In about 10% of pregnancies overall, the fetus discharges meconium (its bowel contents) into the amniotic fluid during labour. In about 10% of cases where meconium is passed, the fetus gasps, inhaling the sticky meconium into the upper respiratory tract. After birth, the meconium blocks the air passages in the lungs, impairing gas exchange — meconium aspiration syndrome (MAS). Up to 20% of infants suffering from MAS die and recently published studies have shown a long-term effect of MAS in causing cough and wheeze. The risk of meconium aspiration is thought to be increased by intrauterine hypoxia. At present, meconium is only noticed at birth or occasionally when amniotic fluid leaks past the presenting part of the fetus. A method has been developed which measures absolute meconium concentration with a 99% prediction interval of ± 30 gl−1; allows monitoring of the rate of appearance of meconium linearly with a nonlinearity of 5%, and differentiates between meconium and blood. The method uses the ratio of the intensity of back-scattered light from the amniotic fluid at 700 and 415 nm, the latter being near the peak of light absorption by meconium and the former a reference value. The ratio is also affected by the presence of blood. However, blood has specific absorption peaks at 540 and 575 nm from which it can be detected (the presence of blood is also a significant abnormality, and is relatively uncommon).

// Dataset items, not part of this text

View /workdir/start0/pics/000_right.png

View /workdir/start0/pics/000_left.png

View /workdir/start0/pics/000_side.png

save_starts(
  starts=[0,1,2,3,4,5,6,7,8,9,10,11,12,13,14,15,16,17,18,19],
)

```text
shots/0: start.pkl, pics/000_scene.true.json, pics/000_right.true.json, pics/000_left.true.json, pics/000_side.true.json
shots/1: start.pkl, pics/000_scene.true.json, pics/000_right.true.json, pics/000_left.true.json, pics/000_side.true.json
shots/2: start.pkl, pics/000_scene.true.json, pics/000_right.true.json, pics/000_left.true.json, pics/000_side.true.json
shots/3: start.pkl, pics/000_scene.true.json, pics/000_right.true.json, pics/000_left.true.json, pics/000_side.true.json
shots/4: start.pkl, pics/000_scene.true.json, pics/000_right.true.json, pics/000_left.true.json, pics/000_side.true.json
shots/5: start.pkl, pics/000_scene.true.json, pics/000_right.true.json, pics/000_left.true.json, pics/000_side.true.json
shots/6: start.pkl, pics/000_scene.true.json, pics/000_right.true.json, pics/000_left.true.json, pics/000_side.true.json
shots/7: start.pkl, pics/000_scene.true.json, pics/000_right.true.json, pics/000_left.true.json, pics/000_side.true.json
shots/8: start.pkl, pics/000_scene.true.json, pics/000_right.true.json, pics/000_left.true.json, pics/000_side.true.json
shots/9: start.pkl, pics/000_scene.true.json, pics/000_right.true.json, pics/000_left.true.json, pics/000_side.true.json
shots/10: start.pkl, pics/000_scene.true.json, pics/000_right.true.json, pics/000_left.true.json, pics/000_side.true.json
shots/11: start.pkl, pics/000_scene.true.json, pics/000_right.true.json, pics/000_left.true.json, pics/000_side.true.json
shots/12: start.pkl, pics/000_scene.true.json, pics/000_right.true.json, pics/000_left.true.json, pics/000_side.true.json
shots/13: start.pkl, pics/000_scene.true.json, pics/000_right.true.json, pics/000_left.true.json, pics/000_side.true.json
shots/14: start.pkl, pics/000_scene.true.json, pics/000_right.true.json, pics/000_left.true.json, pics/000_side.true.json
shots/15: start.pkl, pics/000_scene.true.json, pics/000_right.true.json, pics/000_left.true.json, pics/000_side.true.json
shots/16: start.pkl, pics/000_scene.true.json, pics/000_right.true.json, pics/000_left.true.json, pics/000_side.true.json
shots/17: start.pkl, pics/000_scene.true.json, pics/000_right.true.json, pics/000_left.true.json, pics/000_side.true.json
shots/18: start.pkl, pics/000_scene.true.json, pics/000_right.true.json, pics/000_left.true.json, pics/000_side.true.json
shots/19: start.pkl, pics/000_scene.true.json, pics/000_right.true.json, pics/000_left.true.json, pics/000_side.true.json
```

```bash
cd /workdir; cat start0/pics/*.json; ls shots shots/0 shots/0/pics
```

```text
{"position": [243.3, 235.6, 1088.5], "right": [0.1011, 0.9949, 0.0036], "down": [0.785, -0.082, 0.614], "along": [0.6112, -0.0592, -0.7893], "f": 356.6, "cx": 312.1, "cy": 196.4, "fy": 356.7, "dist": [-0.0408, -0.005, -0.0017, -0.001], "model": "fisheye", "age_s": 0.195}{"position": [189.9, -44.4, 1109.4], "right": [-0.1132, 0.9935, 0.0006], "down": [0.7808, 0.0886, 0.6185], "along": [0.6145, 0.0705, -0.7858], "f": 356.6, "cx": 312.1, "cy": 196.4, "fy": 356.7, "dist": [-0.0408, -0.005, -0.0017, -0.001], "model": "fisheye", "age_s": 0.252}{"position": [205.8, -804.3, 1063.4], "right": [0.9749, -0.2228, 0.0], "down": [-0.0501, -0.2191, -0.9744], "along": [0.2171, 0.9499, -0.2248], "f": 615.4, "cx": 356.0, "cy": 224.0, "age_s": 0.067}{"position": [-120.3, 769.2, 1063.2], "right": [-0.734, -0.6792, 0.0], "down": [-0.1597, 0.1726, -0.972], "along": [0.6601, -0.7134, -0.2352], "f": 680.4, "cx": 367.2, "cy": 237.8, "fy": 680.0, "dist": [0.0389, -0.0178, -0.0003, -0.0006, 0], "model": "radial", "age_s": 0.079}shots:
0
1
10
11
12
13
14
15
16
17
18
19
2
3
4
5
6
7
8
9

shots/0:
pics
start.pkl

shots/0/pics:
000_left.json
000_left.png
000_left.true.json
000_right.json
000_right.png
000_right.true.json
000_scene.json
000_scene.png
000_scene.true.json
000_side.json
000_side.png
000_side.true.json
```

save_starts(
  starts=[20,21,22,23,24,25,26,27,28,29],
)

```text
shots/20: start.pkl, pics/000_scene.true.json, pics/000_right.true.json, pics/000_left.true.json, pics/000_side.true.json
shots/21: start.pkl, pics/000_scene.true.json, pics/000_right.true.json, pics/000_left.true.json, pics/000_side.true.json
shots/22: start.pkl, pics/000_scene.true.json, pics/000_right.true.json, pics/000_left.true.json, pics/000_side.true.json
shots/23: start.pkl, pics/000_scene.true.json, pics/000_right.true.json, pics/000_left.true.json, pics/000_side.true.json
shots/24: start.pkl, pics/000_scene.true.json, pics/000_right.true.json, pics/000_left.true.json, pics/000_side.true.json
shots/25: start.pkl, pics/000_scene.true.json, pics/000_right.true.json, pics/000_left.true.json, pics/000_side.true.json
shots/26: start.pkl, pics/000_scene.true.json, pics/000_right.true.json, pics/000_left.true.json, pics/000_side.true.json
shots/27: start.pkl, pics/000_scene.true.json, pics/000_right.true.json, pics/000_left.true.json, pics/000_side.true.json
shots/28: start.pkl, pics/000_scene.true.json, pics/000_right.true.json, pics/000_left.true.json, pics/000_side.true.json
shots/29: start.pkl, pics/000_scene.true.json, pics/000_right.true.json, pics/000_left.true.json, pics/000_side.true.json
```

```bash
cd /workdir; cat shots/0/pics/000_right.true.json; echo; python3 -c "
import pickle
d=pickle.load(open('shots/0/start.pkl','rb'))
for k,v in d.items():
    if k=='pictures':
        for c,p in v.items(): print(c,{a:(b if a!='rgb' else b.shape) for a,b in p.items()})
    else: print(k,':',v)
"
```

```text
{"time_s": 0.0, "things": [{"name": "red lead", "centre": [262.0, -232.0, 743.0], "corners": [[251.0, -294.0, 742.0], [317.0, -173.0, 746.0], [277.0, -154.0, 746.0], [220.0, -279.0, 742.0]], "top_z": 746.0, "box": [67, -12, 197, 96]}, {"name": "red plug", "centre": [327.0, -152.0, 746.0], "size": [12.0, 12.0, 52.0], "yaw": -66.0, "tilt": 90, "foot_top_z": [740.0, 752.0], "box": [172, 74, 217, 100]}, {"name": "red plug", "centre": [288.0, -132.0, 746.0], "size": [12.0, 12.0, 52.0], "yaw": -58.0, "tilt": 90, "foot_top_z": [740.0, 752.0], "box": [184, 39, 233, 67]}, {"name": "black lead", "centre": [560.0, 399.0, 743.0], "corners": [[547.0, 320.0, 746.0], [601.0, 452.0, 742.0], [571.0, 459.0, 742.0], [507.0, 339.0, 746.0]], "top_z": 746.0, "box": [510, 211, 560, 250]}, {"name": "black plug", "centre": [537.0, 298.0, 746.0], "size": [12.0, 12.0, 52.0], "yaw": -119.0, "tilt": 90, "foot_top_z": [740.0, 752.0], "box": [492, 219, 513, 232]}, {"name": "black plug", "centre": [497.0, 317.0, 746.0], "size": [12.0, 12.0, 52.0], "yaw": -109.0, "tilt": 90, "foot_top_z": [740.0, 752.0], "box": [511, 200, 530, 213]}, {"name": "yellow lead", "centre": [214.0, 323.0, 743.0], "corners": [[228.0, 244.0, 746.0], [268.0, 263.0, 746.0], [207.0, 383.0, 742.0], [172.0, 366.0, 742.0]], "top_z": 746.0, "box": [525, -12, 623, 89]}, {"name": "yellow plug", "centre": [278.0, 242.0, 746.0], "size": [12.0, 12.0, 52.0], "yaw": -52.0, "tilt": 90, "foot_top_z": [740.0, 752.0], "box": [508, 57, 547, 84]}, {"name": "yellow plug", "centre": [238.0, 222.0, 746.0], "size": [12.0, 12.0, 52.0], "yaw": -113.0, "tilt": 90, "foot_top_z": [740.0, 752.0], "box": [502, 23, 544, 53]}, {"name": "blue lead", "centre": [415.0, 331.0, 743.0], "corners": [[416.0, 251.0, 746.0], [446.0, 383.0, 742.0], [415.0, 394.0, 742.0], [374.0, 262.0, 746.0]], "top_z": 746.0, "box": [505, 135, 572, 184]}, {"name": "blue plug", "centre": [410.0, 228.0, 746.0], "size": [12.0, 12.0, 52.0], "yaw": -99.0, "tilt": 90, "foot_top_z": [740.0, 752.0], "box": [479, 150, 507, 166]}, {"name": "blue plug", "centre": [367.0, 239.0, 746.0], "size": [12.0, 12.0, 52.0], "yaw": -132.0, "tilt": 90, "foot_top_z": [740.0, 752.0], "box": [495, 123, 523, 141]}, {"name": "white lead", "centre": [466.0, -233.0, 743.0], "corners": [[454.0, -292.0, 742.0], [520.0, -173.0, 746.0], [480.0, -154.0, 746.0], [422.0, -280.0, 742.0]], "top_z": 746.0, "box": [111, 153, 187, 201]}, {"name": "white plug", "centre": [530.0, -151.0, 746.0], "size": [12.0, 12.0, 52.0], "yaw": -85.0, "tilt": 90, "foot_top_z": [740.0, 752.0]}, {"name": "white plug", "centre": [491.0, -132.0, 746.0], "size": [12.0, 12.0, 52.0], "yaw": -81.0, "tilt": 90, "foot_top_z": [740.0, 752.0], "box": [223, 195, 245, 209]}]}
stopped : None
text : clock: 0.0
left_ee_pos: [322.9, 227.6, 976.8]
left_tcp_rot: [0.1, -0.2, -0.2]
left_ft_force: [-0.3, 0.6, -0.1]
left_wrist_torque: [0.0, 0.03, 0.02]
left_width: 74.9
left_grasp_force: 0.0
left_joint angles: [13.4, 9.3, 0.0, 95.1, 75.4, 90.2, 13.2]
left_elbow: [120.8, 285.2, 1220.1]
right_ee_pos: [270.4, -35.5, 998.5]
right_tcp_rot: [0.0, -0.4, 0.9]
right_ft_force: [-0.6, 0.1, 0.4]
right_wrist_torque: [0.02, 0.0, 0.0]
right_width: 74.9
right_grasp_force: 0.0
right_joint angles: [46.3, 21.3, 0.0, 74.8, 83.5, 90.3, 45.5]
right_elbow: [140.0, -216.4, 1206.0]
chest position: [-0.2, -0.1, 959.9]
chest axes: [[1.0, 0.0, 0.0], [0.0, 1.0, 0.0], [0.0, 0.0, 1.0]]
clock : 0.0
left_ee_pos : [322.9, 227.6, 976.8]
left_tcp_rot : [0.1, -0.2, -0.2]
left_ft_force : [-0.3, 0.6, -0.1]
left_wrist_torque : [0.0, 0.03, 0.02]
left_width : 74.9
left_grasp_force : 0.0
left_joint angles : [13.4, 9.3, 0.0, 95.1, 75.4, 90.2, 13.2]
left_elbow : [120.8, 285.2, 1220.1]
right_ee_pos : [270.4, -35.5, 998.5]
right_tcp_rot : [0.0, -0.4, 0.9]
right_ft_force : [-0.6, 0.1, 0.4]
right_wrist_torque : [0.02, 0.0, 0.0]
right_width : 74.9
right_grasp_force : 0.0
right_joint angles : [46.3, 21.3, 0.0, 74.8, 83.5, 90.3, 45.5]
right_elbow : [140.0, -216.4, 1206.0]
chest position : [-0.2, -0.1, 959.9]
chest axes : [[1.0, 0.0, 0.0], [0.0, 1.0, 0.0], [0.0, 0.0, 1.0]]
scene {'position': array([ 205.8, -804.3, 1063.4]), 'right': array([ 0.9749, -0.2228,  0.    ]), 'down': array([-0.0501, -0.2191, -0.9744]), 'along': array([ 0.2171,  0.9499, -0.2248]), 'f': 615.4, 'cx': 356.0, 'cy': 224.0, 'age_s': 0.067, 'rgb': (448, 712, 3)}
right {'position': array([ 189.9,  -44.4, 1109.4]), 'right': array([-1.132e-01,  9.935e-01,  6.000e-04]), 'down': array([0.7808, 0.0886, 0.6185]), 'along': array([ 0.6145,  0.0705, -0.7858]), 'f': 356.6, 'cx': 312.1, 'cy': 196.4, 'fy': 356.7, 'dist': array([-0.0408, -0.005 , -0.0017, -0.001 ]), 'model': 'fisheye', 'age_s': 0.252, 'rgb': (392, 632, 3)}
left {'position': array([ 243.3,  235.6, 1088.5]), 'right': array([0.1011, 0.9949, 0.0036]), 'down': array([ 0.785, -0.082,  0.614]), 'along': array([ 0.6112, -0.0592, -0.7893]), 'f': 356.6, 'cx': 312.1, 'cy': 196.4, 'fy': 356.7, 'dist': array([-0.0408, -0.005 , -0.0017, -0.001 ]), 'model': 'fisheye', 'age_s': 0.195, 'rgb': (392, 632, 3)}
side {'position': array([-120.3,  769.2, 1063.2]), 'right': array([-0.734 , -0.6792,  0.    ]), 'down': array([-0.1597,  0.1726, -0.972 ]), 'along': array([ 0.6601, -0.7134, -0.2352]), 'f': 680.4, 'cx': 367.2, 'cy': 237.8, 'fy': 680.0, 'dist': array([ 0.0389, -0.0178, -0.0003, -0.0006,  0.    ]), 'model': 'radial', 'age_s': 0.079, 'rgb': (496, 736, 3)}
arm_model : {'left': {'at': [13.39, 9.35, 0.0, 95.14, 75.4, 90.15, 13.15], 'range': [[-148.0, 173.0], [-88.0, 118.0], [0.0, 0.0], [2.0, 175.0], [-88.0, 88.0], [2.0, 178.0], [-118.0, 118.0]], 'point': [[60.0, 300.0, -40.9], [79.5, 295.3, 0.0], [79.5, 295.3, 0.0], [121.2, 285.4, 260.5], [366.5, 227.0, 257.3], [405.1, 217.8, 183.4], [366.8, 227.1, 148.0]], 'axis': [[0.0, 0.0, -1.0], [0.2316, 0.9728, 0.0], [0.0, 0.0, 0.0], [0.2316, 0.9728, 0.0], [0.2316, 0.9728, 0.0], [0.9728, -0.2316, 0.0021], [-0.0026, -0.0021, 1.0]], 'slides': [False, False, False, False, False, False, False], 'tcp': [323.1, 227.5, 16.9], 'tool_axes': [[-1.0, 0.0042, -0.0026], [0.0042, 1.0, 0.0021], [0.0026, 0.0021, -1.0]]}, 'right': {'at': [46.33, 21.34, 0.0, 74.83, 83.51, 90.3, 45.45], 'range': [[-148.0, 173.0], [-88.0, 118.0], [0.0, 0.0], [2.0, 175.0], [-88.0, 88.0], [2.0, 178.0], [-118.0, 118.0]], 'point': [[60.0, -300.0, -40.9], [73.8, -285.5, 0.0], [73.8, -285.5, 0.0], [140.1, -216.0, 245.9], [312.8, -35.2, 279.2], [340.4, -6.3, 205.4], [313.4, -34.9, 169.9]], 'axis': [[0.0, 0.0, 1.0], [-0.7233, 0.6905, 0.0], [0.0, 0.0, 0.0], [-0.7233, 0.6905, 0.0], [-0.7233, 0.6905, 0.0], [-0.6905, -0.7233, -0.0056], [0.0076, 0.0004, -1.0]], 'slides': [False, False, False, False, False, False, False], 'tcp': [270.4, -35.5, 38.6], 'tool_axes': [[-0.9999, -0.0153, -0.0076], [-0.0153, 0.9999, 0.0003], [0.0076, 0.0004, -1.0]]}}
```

The measurement method could easily be integrated into an optical sensor mounted onto an intrauterine probe. The measurement of back-scattered light at 415, 540 and 700 nm would allow continuous monitoring of meconium which could provide valuable information for the study of the pathophysiology of meconium passage in utero during labour and allow preventative measures to be developed.

一种连续监测分娩过程中羊水中胎粪的方法
在大约10%的怀孕中,胎儿在分娩时将胎便(其肠道内容物)排出到羊水中。在大约10%的胎便排出的情况下,胎儿会喘气,将粘稠的胎便吸入上呼吸道。出生后,胎便阻塞肺部的空气通道,妨碍气体交换——胎便吸入综合征(MAS)。多达20%患有MAS的婴儿死亡,最近发表的研究表明,MAS会引起咳嗽和喘息的长期影响。宫内缺氧会增加胎粪误吸的风险。目前,胎便仅在出生时或偶尔当羊水漏过胎儿的呈现部分时才会出现。开发了一种测量绝对胎粪浓度的方法,其预测区间为±30gl−1,准确度为99%;允许监测胎粪出现率线性,非线性为5%,并区分胎粪和血。该方法使用羊水在700 nm和415 nm处的背散射光强度之比,后者接近胎粪吸收光的峰值,前者为参考值。该比率也受到血液存在的影响。然而,血液在540和575 nm处有特定的吸收峰,可以从中检测到它(血液的存在也是一个显著的异常,并且相对不常见)。该测量方法可以很容易地集成到安装在宫内探头上的光学传感器中。在415、540和700 nm的背向散射光测量可实现胎粪的连续监测,为分娩过程中子宫内胎粪通过的病理生理学研究提供有价值的信息,并为制定预防措施提供依据。
本文章由计算机程序翻译,如有差异,请以英文原文为准。